I have been trying to solve this exercise:
$$A = \left\{3 - \frac{1}{2n} : n \in \mathbb{N} - \left\{ 0 \right\} \right\}$$
$$ B = \left\{ \pi - \frac{2}{n} : n \in \mathbb{N} - \left\{0 \right\} \right\} \cup \left\{4 \right\} $$
$$C = \left\{ 0 \right\} \cup \left\{ \frac{1}{n} : n \in \mathbb{N} - \left\{ 0 \right\} \right\} \cup \left\{2 - \frac{1}{n} : n \in \mathbb{N} - \left\{ 0 \right\} \right\}$$
Which of sets $A, B, C, \mathbb{N}, \mathbb{Z}, \mathbb{Q}, \mathbb{Q} - \left\{ 0 \right\}, \mathbb{R}, \mathbb{R} - \left\{ 0 \right\}$ are well ordered by $\le$? Which ones are isomorphic?
I'd love to see a detailed solution to this, as I have some problems with the Set Theory subject. I'm a first year CS student.
Thank you in advance.
 A: A set is well ordered by $\leq$ if it is totally ordered by $\leq$ (there is no pair of incomparable elements) and in every non-empty subset of that set there exists a $\leq$-least element.
All of the sets in your question are totally ordered since they are all subsets of real numbers (and the relation $\leq$ is a total ordering for that set).
With this in mind, here's how you could approach the problem of well orderedness for the first three sets in your question:


*

*Set $A$ is well ordered: for any subset generated by the positive natural numbers $n_1 < n_2 < \dots$ the least element is equal to $3 - \frac{1}{2n_1}$.

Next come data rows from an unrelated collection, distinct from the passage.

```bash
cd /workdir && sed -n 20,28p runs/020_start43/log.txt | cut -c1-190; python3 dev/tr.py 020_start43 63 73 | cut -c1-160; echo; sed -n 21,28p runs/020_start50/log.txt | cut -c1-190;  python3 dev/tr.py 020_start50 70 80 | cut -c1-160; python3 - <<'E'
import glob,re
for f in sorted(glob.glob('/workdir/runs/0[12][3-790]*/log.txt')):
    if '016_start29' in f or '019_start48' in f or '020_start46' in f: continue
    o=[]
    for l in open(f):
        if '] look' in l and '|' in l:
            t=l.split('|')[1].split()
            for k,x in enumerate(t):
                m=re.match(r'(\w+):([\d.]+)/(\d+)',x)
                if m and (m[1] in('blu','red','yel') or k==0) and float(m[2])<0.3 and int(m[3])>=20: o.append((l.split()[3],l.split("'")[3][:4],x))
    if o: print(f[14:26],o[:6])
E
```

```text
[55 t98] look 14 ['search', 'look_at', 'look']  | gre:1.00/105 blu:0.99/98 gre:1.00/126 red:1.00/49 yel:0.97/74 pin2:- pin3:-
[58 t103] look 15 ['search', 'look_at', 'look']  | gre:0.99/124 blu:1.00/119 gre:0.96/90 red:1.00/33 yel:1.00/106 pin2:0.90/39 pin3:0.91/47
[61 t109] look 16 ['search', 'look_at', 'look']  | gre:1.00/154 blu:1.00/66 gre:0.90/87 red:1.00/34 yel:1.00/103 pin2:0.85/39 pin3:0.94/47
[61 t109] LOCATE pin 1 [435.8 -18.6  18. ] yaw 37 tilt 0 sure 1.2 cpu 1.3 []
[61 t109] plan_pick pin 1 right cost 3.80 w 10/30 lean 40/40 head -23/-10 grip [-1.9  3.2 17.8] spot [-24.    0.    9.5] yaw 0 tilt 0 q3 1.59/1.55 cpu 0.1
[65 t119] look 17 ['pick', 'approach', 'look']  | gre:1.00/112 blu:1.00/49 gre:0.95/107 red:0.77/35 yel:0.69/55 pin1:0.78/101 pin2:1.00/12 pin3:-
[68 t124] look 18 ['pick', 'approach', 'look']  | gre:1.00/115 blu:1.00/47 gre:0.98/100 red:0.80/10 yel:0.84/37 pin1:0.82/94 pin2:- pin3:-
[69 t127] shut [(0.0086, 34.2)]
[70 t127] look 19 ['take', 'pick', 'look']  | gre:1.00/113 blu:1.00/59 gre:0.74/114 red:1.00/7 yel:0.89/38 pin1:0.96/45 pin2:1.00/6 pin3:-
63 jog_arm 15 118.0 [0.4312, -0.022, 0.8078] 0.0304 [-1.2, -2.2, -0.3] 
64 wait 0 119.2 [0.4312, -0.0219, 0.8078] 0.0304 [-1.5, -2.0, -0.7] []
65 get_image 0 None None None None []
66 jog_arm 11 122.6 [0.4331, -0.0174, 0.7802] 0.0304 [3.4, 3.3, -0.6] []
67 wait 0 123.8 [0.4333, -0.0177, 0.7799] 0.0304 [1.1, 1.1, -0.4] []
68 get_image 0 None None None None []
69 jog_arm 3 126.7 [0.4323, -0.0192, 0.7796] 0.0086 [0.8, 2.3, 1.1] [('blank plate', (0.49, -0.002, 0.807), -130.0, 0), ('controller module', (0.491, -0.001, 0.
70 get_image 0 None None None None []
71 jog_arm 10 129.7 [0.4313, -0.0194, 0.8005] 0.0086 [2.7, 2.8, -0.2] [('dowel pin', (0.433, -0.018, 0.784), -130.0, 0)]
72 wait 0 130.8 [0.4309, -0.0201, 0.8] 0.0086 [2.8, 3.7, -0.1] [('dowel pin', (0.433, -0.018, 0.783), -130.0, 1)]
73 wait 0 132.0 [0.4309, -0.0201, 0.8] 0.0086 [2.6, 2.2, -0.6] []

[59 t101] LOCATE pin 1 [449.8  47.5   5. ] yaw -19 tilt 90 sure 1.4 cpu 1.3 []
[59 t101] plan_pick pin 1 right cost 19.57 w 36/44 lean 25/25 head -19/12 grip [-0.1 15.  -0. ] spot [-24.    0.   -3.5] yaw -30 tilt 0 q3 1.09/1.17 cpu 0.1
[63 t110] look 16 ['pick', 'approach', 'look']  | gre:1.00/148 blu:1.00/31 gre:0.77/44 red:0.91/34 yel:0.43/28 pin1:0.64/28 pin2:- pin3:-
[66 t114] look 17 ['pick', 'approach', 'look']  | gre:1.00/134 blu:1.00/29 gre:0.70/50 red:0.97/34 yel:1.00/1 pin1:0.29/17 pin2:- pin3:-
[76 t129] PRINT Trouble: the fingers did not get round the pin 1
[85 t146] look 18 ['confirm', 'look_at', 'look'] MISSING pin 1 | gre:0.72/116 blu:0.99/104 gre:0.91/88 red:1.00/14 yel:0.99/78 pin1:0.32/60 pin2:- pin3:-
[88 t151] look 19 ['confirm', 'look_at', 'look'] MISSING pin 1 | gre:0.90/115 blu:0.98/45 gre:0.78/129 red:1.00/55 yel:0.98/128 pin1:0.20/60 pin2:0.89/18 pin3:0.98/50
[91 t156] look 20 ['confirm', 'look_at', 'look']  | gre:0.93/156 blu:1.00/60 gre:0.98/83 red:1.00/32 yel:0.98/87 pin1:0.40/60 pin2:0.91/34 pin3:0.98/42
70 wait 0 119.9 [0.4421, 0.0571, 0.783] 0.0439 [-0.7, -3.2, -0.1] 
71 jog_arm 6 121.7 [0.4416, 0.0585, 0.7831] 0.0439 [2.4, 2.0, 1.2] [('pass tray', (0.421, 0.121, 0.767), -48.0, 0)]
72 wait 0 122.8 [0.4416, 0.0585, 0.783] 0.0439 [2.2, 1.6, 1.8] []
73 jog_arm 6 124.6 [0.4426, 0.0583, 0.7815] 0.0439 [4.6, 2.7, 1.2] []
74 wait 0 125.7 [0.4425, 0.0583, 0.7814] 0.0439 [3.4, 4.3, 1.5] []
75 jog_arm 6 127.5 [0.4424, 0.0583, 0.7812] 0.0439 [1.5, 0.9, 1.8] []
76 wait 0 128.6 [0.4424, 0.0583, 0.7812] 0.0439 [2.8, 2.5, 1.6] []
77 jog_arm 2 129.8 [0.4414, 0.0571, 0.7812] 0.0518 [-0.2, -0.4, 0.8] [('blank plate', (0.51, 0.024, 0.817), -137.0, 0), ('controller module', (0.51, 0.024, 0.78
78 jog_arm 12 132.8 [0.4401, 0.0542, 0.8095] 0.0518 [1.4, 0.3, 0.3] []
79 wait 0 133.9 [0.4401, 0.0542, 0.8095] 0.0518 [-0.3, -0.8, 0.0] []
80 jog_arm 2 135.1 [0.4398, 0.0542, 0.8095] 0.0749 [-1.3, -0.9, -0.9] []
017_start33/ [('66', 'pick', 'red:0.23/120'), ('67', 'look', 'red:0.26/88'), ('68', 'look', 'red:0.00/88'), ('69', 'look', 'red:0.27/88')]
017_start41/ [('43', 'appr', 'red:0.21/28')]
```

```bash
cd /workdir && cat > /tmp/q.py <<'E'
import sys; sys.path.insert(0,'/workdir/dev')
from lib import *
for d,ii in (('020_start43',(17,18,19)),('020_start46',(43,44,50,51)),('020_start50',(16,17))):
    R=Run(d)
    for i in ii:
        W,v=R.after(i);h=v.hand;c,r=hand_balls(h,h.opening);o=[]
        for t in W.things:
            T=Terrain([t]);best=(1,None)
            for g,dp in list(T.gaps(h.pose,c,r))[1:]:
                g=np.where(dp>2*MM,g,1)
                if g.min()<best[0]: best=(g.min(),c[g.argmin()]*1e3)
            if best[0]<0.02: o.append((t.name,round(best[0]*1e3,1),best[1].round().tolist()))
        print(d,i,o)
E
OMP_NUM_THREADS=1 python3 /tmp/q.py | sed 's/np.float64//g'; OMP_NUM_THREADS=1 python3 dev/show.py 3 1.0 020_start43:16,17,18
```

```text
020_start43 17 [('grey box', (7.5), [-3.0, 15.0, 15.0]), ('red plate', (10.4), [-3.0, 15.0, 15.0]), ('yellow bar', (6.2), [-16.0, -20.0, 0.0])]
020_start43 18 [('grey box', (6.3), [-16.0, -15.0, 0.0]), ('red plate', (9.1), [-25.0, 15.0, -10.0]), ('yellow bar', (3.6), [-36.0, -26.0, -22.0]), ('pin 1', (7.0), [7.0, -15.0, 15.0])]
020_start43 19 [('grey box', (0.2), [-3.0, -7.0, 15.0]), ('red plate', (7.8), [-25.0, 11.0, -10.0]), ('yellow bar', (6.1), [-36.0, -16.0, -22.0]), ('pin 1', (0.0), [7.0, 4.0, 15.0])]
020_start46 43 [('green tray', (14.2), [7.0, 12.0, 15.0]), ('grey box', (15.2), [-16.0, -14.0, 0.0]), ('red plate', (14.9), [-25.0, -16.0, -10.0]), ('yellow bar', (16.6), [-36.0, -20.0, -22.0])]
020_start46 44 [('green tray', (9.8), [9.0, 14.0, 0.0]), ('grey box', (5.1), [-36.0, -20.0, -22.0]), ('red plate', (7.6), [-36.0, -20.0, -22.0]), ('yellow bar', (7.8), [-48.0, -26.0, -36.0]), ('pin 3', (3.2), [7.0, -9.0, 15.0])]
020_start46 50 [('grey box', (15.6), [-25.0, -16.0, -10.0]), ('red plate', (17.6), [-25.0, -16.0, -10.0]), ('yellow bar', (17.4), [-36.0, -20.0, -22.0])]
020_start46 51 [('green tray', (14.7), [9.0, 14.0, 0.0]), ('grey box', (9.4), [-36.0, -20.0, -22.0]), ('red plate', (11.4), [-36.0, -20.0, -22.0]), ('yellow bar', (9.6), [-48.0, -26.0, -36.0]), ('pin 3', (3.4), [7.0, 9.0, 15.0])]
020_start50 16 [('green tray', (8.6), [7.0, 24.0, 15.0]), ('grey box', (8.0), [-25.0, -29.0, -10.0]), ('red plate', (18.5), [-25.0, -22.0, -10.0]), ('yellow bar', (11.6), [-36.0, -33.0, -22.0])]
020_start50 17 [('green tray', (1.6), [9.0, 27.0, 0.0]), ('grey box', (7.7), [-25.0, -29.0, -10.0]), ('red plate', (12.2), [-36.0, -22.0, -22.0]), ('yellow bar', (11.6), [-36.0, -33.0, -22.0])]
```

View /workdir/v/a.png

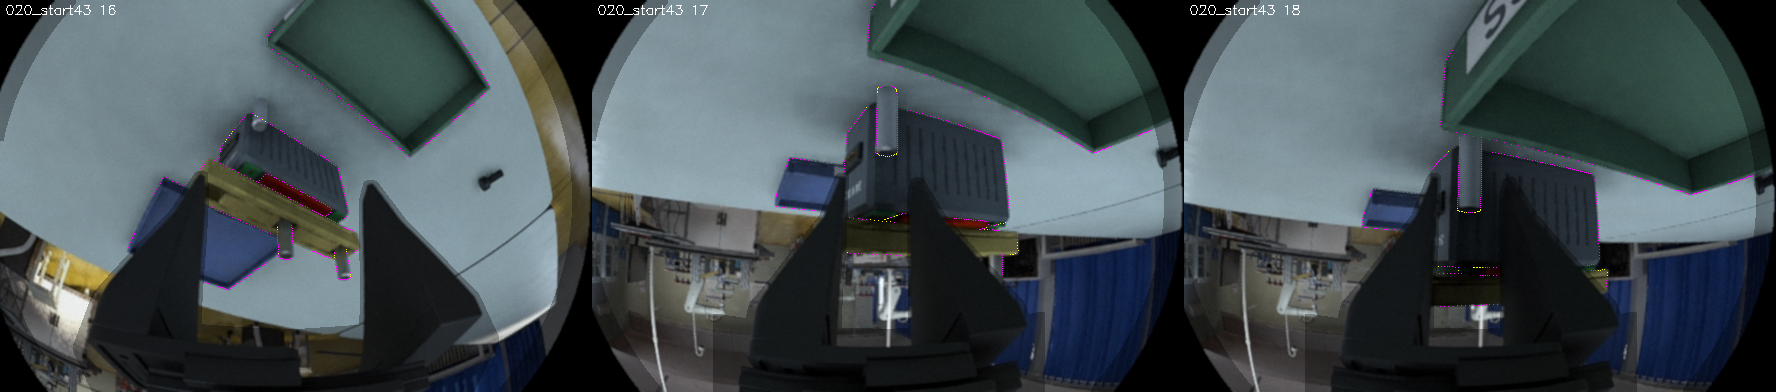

*Set $B$ is well ordered for similar reasons.

*Set $C$ is not well ordered. It is the union of three sets: the second set has no least element. We can generate positive numbers arbitrarily close to $0$ by choosing larger and larger values of $n$.
For the question of which are isomorphic, look first at the cardinality of each set. A countable set such as $\mathbb{N}$ cannot be isomorphic to an uncountable set such as $\mathbb{R}$. Also look at which are well ordered and which are not. A well ordered set such as $\mathbb{N}$ is not isomorphic to, say, $\mathbb{Z}$ (one has a least element, the other does not). Thirdly note that $B$, while countable and well-ordered, has a greatest element (but do other sets such as $A$ and $\mathbb{N}$ do not).